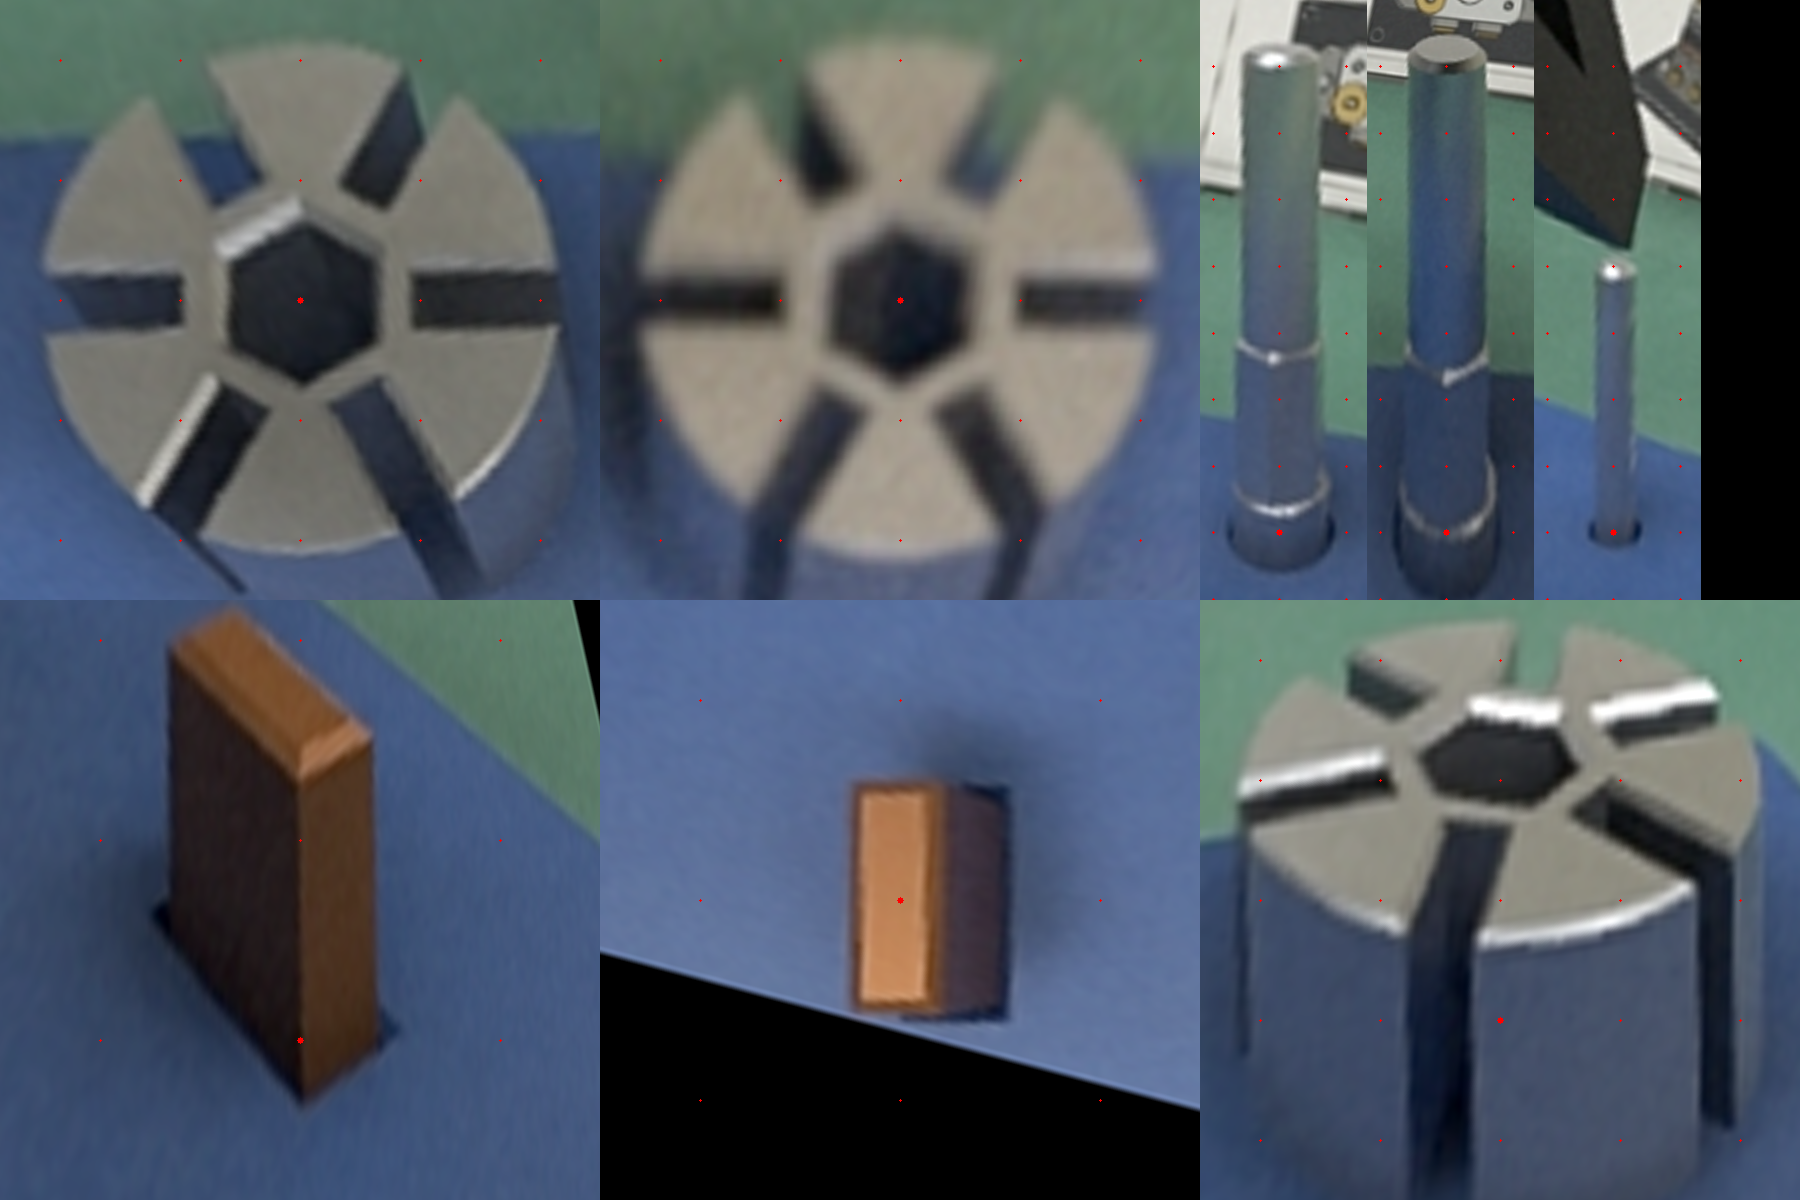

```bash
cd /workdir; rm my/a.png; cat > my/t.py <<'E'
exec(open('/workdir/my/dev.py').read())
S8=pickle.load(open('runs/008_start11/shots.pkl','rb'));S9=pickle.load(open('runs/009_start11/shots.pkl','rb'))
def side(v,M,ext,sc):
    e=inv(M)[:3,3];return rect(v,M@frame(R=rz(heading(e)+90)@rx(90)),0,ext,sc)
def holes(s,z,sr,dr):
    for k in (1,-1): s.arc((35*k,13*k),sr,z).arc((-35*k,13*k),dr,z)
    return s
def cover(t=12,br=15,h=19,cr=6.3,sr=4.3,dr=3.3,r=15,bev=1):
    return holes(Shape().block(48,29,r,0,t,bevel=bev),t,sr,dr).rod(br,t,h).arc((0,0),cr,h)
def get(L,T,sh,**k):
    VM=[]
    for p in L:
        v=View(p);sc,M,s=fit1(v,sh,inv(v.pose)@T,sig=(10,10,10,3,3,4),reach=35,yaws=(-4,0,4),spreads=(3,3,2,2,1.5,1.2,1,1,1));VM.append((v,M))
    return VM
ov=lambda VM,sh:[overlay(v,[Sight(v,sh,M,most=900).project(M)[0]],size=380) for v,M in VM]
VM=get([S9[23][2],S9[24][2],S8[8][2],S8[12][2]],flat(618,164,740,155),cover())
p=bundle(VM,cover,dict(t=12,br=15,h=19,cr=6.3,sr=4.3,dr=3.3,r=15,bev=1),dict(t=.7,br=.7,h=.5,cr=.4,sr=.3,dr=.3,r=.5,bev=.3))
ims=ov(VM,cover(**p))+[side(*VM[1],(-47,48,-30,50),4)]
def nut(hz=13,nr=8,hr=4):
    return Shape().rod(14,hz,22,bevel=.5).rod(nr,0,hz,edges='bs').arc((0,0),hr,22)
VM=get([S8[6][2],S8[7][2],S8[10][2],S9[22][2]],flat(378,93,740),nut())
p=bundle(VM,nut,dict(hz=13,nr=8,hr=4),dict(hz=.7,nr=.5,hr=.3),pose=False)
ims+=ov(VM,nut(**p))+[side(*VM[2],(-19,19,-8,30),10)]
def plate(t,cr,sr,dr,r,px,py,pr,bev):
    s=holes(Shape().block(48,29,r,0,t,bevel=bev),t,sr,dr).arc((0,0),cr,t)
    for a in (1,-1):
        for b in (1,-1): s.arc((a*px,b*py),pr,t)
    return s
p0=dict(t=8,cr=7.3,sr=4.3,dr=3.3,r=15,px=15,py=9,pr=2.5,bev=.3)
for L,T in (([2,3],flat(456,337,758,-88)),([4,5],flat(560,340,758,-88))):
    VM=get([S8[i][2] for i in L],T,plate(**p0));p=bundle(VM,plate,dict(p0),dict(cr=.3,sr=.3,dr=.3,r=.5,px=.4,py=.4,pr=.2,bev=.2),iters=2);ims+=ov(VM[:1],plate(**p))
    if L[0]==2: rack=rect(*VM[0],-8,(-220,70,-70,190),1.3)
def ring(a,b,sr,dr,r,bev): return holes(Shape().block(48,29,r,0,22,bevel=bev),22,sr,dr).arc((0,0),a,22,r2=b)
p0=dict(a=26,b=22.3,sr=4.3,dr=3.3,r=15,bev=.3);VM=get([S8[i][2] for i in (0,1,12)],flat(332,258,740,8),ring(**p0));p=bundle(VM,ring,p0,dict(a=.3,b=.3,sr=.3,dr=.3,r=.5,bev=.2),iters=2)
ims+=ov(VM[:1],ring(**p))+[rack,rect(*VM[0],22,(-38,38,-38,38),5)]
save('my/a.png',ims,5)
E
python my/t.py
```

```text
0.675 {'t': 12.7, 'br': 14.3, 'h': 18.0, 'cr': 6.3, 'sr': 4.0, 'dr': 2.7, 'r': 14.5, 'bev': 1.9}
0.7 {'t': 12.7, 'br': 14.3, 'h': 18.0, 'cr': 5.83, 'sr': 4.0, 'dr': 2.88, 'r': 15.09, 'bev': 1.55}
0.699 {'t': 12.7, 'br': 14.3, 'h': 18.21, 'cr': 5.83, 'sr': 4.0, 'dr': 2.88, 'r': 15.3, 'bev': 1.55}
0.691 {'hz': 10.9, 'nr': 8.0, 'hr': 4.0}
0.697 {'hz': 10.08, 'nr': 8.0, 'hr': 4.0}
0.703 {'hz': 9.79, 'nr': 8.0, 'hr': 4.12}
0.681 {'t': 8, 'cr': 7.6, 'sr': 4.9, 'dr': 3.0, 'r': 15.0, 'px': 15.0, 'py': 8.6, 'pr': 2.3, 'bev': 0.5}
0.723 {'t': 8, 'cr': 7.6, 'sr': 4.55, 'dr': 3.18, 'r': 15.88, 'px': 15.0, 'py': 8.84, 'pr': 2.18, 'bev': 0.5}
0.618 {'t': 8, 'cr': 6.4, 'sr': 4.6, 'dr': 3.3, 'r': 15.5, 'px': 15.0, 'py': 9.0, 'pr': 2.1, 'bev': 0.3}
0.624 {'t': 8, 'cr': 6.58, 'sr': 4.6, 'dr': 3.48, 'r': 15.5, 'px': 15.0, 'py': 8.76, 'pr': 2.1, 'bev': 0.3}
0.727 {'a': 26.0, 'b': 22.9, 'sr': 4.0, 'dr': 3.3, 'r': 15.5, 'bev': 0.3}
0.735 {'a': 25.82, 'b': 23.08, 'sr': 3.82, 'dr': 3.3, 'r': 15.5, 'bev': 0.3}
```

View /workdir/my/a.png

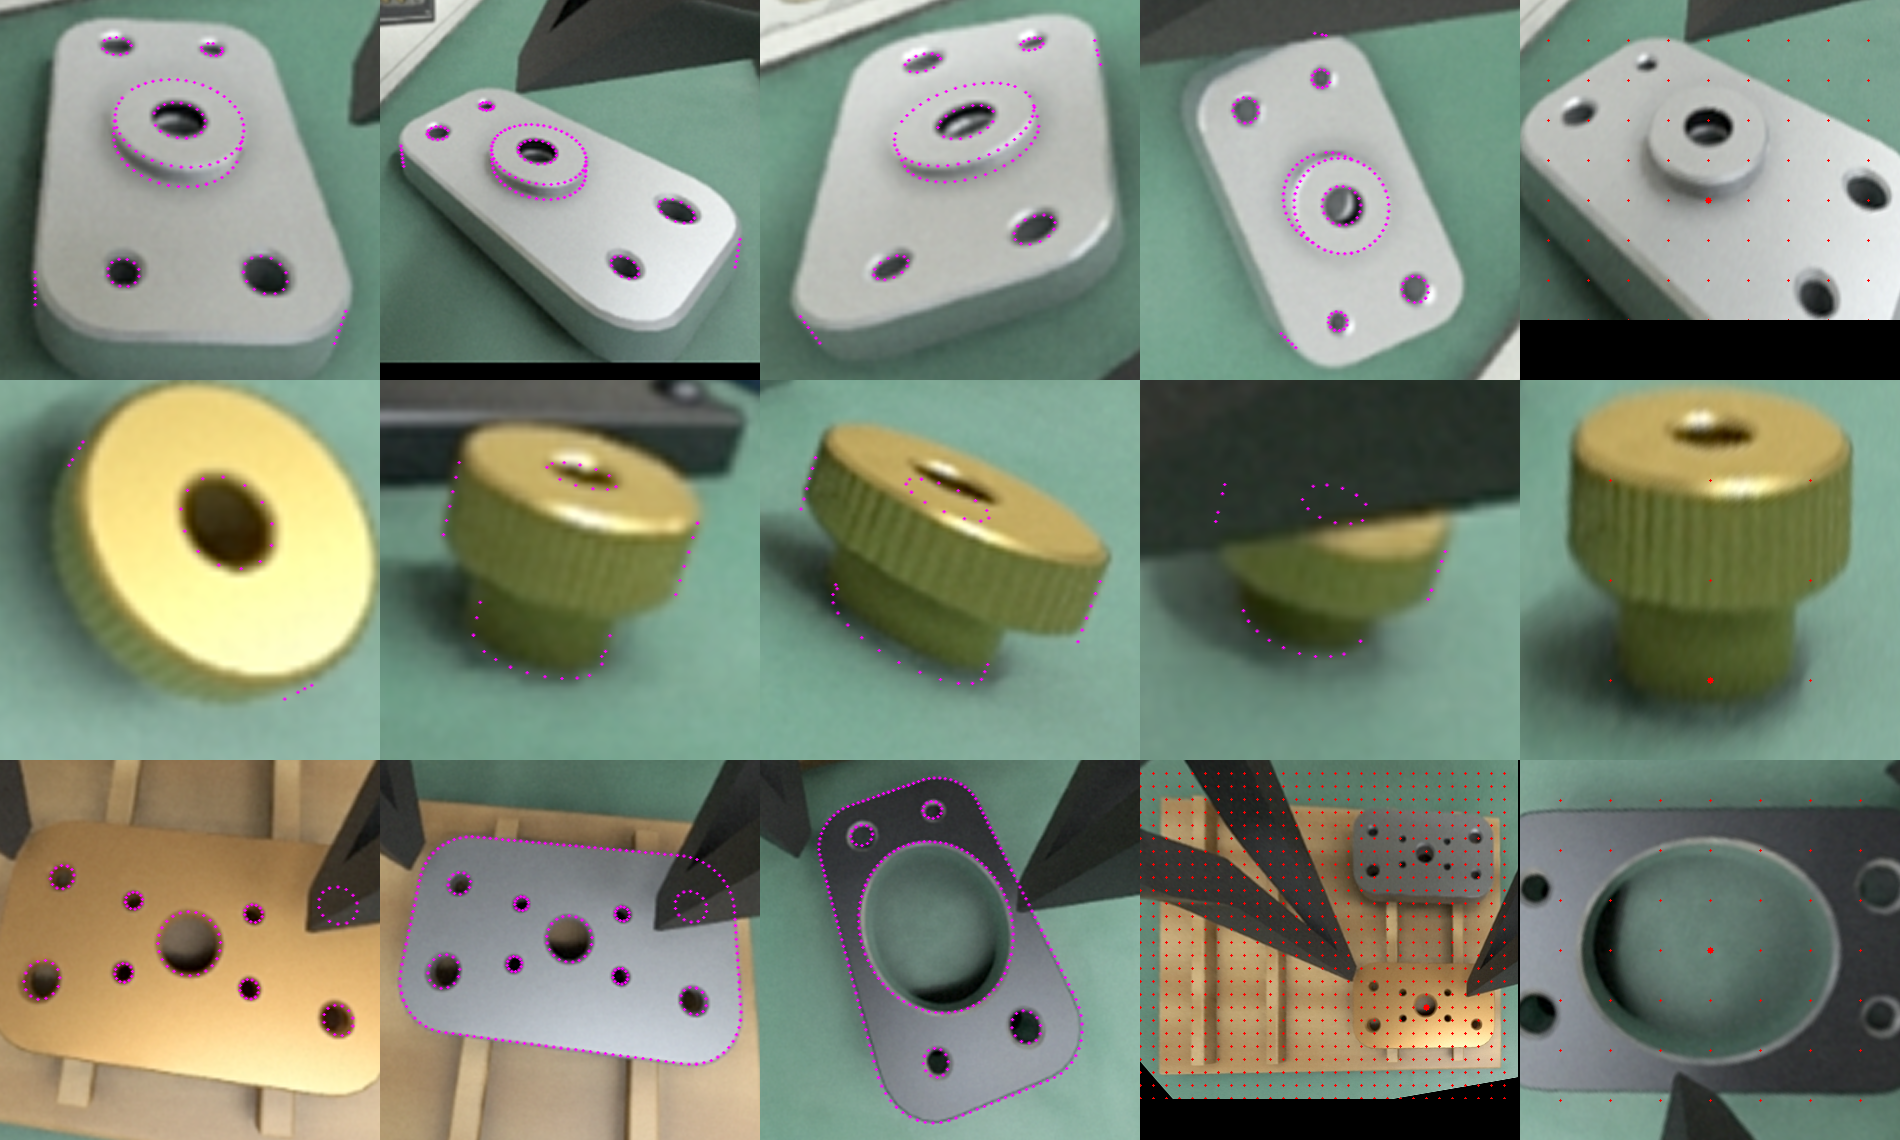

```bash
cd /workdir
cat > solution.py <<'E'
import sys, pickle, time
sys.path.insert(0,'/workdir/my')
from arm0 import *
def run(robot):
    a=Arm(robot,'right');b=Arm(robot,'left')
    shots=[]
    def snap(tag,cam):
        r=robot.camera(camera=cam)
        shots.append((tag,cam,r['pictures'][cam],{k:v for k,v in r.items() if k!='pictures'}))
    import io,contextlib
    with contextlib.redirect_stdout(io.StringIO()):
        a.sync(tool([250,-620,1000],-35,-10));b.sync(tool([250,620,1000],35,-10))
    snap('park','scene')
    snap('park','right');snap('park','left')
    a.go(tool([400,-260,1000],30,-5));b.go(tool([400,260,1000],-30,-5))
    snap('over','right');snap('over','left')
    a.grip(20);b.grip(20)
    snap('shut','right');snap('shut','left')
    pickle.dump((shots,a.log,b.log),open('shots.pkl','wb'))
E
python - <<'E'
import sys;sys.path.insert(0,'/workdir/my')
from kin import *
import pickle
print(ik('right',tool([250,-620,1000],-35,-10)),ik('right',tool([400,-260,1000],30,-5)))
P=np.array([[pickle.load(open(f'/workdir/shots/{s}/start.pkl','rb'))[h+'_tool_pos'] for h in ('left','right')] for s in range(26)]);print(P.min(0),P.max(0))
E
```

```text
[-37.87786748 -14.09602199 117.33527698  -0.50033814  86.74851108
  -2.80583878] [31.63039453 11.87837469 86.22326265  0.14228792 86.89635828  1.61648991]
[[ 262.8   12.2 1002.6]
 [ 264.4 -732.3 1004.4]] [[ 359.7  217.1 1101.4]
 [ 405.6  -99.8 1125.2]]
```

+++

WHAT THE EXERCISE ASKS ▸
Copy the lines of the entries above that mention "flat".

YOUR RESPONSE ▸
VM=get([S9[23][2],S9[24][2],S8[8][2],S8[12][2]],flat(618,164,740,155),cover())
VM=get([S8[6][2],S8[7][2],S8[10][2],S9[22][2]],flat(378,93,740),nut())
for L,T in (([2,3],flat(456,337,758,-88)),([4,5],flat(560,340,758,-88))):
p0=dict(a=26,b=22.3,sr=4.3,dr=3.3,r=15,bev=.3);VM=get([S8[i][2] for i in (0,1,12)],flat(332,258,740,8),ring(**p0));p=bundle(VM,ring,p0,dict(a=.3,b=.3,sr=.3,dr=.3,r=.5,bev=.2),iters=2)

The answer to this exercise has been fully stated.